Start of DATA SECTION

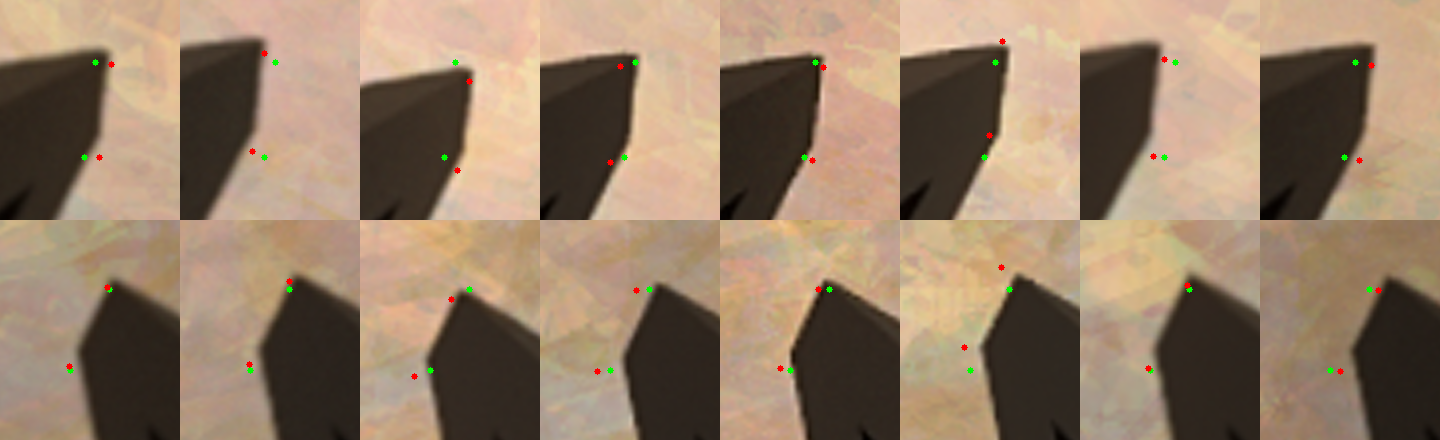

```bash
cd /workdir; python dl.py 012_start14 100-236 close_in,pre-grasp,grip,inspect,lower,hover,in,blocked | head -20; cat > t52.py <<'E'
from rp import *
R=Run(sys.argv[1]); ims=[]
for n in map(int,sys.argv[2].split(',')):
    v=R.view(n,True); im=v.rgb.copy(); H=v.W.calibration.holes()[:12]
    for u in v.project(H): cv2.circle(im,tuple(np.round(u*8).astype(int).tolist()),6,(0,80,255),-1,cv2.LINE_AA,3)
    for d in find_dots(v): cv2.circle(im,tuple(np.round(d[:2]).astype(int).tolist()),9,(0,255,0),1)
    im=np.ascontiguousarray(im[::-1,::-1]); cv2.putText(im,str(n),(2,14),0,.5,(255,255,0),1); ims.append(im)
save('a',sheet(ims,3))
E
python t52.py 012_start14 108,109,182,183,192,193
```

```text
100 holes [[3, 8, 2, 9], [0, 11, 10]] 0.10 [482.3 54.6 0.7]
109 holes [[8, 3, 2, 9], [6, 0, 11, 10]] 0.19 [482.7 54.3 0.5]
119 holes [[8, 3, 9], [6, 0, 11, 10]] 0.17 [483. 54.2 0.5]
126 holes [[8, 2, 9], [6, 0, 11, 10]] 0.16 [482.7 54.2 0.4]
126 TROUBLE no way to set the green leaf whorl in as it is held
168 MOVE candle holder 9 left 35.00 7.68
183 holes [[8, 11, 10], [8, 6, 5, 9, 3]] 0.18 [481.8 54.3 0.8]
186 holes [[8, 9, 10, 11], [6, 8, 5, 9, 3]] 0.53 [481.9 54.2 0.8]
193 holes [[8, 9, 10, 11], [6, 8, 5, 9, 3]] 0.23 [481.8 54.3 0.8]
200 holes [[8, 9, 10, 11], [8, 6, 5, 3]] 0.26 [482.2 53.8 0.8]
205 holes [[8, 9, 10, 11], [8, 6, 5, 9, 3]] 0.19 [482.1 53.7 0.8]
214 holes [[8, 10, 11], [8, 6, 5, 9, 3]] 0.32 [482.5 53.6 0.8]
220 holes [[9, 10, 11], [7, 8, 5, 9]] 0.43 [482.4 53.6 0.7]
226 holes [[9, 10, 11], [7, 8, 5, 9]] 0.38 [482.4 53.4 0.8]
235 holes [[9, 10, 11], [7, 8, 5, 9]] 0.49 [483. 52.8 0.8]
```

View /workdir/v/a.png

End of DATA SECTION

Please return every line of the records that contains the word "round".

    for u in v.project(H): cv2.circle(im,tuple(np.round(u*8).astype(int).tolist()),6,(0,80,255),-1,cv2.LINE_AA,3)
    for d in find_dots(v): cv2.circle(im,tuple(np.round(d[:2]).astype(int).tolist()),9,(0,255,0),1)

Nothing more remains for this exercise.